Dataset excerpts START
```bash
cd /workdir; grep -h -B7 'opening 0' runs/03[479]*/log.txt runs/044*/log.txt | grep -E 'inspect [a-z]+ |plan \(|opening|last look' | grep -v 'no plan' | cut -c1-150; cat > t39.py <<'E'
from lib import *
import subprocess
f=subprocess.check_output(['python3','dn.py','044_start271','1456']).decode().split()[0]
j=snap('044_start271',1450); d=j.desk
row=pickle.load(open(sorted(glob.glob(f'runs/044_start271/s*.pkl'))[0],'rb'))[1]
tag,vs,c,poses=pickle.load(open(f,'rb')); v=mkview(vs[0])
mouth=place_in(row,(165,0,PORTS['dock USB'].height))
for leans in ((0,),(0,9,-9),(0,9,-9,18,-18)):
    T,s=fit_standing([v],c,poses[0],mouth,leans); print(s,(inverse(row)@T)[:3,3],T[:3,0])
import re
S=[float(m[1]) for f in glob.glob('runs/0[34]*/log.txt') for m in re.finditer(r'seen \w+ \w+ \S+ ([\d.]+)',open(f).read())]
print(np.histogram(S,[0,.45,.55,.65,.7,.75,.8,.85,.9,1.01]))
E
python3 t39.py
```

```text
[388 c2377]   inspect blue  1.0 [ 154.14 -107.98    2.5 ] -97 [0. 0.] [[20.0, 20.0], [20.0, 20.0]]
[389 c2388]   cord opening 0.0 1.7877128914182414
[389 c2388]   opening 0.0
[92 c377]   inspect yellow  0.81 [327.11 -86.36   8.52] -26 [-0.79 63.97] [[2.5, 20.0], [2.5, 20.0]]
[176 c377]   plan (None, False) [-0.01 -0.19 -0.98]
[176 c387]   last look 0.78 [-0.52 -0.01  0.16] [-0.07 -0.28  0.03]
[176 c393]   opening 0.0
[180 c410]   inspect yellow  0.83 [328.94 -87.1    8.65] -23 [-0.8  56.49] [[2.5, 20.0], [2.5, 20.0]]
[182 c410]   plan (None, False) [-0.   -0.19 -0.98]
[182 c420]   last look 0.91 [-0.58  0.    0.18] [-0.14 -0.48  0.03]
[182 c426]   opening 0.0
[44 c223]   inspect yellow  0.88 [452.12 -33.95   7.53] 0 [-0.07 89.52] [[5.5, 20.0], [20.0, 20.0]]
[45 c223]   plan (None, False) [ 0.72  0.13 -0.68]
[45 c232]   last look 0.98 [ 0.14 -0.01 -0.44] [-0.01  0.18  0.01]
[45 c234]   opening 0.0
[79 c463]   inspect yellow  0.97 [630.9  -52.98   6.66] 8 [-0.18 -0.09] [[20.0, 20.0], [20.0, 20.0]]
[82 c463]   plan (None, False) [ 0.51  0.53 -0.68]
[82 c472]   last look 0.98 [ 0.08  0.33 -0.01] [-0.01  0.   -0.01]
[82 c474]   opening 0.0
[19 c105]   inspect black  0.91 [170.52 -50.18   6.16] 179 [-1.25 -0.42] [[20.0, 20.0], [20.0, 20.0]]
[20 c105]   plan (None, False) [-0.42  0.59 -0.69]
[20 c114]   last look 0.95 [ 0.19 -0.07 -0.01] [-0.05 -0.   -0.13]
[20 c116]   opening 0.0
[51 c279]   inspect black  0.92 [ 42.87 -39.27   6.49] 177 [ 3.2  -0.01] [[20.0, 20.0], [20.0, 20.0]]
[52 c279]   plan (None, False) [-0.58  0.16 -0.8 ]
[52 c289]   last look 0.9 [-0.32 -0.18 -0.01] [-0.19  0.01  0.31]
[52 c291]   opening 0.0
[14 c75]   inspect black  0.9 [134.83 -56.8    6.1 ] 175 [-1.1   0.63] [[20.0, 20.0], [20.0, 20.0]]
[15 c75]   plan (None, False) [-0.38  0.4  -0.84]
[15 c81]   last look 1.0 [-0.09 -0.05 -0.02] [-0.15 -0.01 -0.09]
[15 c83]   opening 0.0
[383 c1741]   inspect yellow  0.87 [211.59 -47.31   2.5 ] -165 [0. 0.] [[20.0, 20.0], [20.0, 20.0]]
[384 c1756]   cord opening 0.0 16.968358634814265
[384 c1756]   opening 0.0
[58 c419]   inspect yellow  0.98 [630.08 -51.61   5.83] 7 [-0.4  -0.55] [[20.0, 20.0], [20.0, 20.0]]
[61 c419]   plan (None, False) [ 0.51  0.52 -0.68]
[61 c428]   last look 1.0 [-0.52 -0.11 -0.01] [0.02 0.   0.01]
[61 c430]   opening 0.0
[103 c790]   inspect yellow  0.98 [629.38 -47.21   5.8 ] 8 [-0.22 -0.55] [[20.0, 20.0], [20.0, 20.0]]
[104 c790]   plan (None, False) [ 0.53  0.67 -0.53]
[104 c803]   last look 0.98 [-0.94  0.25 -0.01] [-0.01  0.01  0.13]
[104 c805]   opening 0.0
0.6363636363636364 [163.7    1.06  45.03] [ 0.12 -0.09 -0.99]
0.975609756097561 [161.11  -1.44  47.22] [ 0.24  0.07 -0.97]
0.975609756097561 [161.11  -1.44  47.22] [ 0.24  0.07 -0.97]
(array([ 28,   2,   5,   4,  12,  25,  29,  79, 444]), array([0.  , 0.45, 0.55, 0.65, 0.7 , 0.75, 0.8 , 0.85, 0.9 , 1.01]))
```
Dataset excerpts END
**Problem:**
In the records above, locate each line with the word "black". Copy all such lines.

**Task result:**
[19 c105]   inspect black  0.91 [170.52 -50.18   6.16] 179 [-1.25 -0.42] [[20.0, 20.0], [20.0, 20.0]]
[51 c279]   inspect black  0.92 [ 42.87 -39.27   6.49] 177 [ 3.2  -0.01] [[20.0, 20.0], [20.0, 20.0]]
[14 c75]   inspect black  0.9 [134.83 -56.8    6.1 ] 175 [-1.1   0.63] [[20.0, 20.0], [20.0, 20.0]]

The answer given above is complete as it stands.